I thought db of antenna gain was relative to a simple dipole.
i must've missed something.
It's a two way street,
simple dipole loses 42 db each way, your 28db superantenna loses 42-28 = 14 each way.

If all the energy absorbed by the receiving antenna were re-radiated there'd be another 42-28 = 14 db loss on the return trip.
84 - 56 = 28 db loss for the round trip ?

What did i miss ?

12. Sep 17, 2016

### Baluncore

The fundamental reference is the isotropic radiation of energy. If gain is referenced to isotropic then it is specified in dB isotropic = dBi. The gain of an antenna can also be specified relative to a dipole in which case dBd is specified. The gain of a dipole is about +2.15 dBi.
Therefore dBi = dBd + 2.15

13. Sep 18, 2016

### tech99

Further to the Baluncore comment, your calculation is correct for dipoles, but the antennas having 28dBi gain are too close for the formula for spreading loss to apply.

14. Sep 18, 2016

### Merlin3189

So presumably that means, the higher the gain of antennae, the further apart they must be for the spreading loss to apply?

15. Sep 18, 2016

### Baluncore

True. Close antennas couple to form a single EM structure, a bit like a transmission line or waveguide with a coupler at each end. The coupled pair of elements will have terminal characteristics dependent on their spacing and wavelength.

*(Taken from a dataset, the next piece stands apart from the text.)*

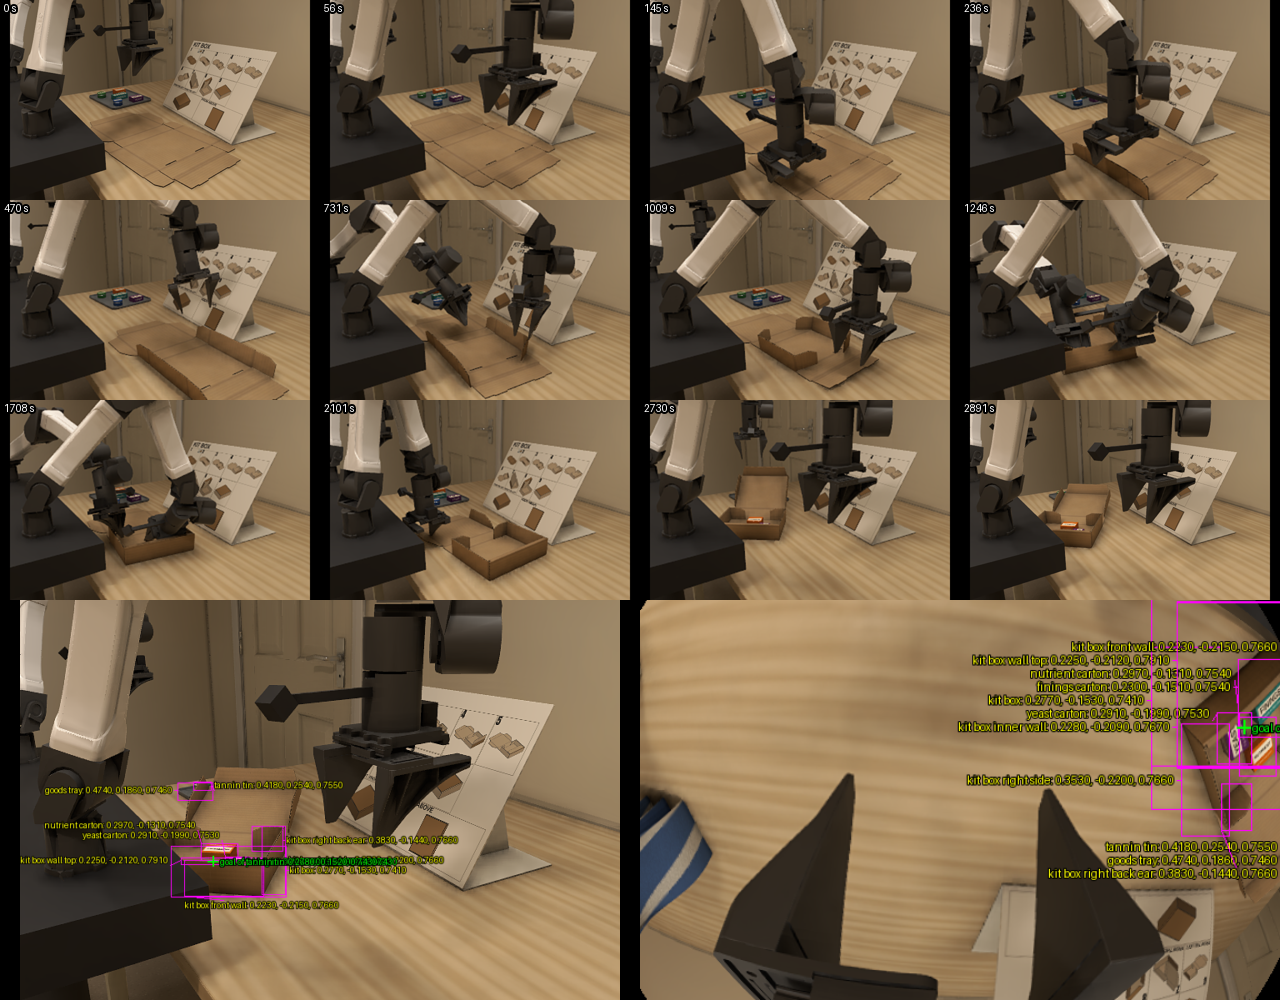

Yes. For a dipole the far field is considered to begin beyond about 60 wavelengths. If the antenna is more complex, with a reflector or array of elements then the far field begins beyond 60 times that linear dimension. The divergence of 1 in 60 represents an angle that subtends just less than 1 degree.

16. Sep 18, 2016

### tech99

I am not sure that for engineering purposes in the case of a dipole I would agree with 60 wavelengths - the requirement for 1 degree subtended angle seems a bit arbitrary. I have made tests in which the Radiation Near Field seemed to extend to about lambda/3. It is interesting, however, that the Power Flux Density (equatorial plane) remains rather constant when closer than this.

17. Sep 18, 2016

### Baluncore

Arbitrary, yes. The world of RDF and RADAR during WW2 was reliable only to about one degree under the best conditions. That was the realistic limit resulting from real world things like multiple paths and variations in atmospheric diffraction.

Last edited: Sep 18, 2016
18. Sep 18, 2016

### Aaron Crowl

It has to be the case that link budget approximations are only true where (antenna gain)dB << ABS[(attenuation loss)dB]. If that were not true then you would get the violations of conservaton that the op noticed. That may be a more convenient way to describe this problem than wavelengths.

19. Sep 18, 2016

### Baluncore

Antenna gain is only defined in the far field. To get a higher antenna gain requires a larger aperture, and so it will be further to the far field. If the aperture is doubled to get 3dB more gain, then the distance to the far field is also doubled, and the path loss rises by 6 dB due to the inverse square law.

20. Sep 18, 2016

### Aaron Crowl

I agree with everything you say. I'm just offering a different perspective. We could say that a caveat of the Friis equation is that the antenna gain must be much less than the absolute value of attenuation loss. I think it could be proven at length.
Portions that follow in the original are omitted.